4/17/10

4/16/10 - Community

I got to go on a mama’s playdate this evening with my dear friend LD. She and I have a hard time getting together because, as we learned tonight, we’re both really home bodies and have to force ourselves out into the world. We’re both really very social creatures, it’s the actual putting on of shoes and the like that we find a wee bit troublesome. But we managed to overcome last night and ended up at a lovely little tea house in town where we stayed until way beyond when you would think a tea house would be open.

And through all the chit chat about kids and family and the future and everything else that goes along with those things, we found the conversation kept wending its way back to the subject of community. Talking about the Story Corps project, about making sure to record the precious stories in our parents and grandparents memories. All of it coming back to the simple idea of tracking and honoring the threads and history that create our community, whatever or wherever that may be.

It’s a subject that has had deep personal meaning to me for as long as I can remember. My desire for a big family stems from my need and want of community. I loved my small college and the small sorority that I joined because of the inherent community. I reach out to the kindred spirits around me in the hopes of creating community. One that is fearless in its support, unhindered by self inflicted constraints and thriving with its own vibrant life force.

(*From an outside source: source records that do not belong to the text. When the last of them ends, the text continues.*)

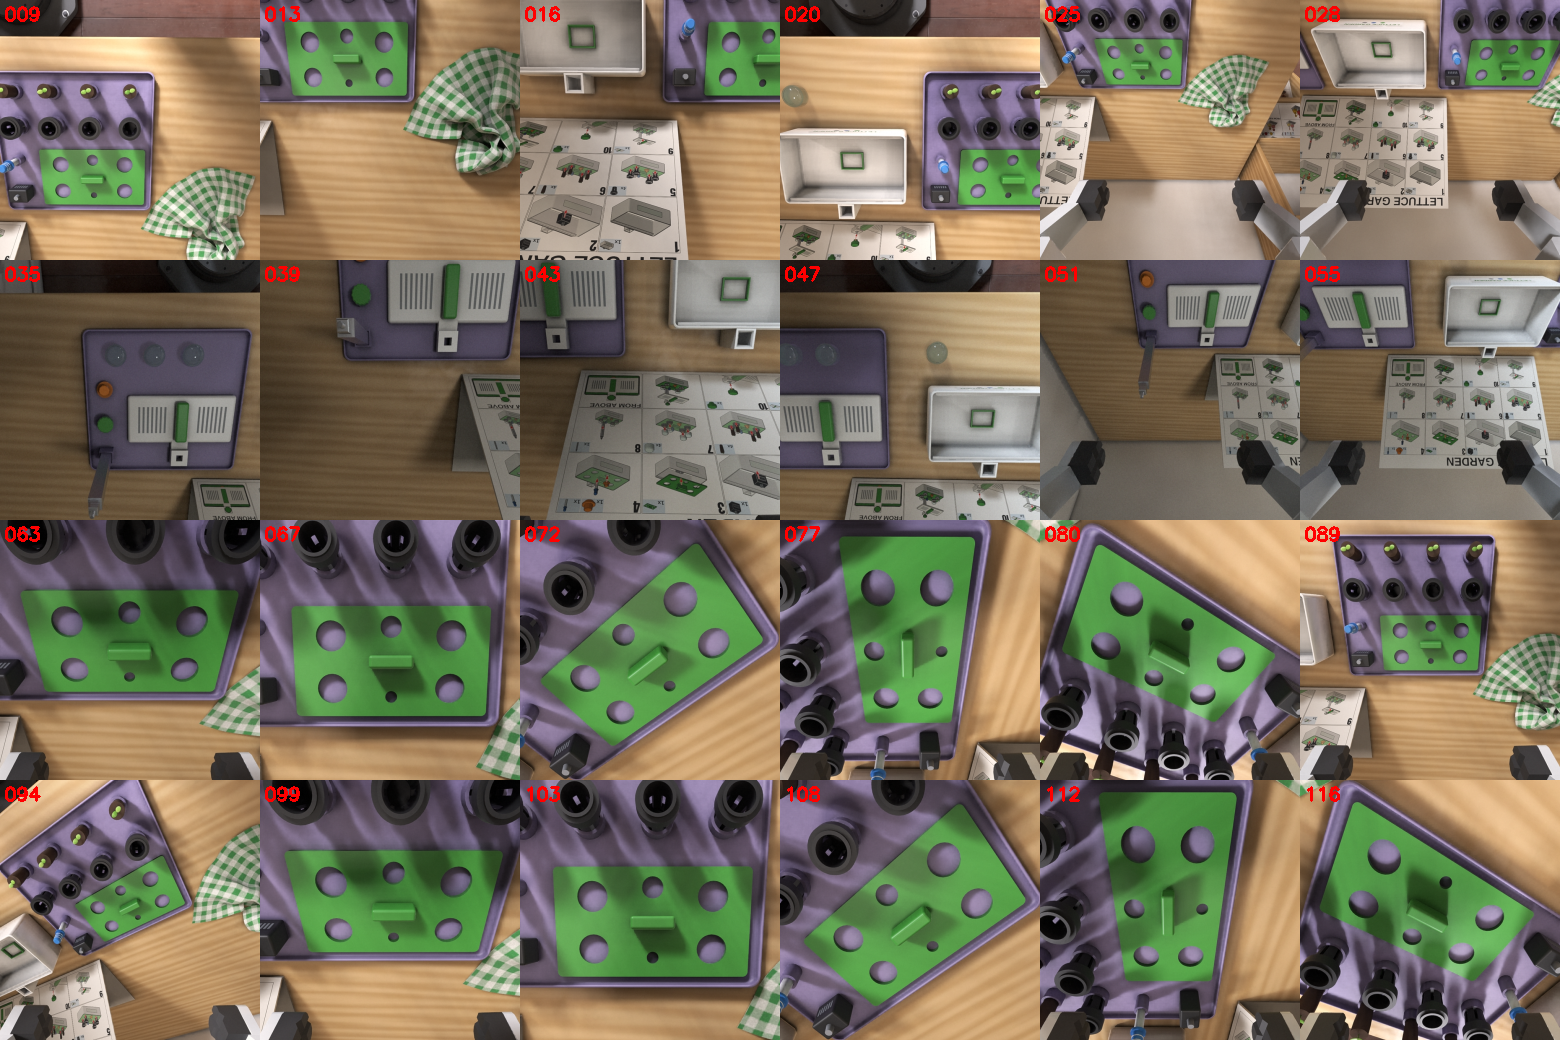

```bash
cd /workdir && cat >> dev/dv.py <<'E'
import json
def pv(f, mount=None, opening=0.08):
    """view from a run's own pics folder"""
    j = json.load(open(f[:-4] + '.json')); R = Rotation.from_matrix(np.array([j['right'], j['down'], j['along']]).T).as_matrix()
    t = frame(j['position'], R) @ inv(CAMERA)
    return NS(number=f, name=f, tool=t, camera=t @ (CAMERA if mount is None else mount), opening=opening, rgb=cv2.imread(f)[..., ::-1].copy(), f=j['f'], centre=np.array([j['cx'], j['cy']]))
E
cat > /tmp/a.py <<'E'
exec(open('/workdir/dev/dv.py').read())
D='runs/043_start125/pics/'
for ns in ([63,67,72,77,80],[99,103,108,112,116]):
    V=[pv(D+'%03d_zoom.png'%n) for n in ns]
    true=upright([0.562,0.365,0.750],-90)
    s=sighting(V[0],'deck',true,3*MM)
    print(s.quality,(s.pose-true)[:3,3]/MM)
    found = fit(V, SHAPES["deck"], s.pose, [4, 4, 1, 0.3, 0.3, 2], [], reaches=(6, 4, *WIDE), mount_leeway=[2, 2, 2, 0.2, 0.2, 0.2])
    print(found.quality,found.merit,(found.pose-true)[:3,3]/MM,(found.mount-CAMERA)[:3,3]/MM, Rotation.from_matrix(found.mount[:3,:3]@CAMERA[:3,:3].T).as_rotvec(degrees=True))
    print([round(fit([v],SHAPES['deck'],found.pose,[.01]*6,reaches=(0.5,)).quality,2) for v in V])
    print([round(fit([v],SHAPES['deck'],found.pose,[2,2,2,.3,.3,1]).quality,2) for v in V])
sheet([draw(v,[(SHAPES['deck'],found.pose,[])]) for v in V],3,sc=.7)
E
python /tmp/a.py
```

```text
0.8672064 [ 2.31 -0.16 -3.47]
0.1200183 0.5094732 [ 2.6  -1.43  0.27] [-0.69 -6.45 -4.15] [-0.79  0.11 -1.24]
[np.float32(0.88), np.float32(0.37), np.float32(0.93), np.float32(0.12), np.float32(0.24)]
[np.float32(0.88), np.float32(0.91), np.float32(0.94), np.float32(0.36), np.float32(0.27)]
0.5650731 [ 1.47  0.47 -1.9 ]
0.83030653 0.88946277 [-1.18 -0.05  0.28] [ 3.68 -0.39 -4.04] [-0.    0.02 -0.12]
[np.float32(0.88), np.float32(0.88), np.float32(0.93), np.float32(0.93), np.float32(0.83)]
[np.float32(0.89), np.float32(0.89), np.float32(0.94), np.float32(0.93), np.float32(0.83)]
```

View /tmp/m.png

I’m sure this all sounds a bit woo woo and mushy for someone as concrete as I typically am. But I think the idea of community itself is a bit on the mushy side. I think it defies definition in so many ways because it is utterly subjective. But it is so vitally important to me and the way I choose to exist in the world. And I think it’s a larger conversation that needs to be bumped up in the realm of importance and priorities. Now if I could just figure out how to get it started.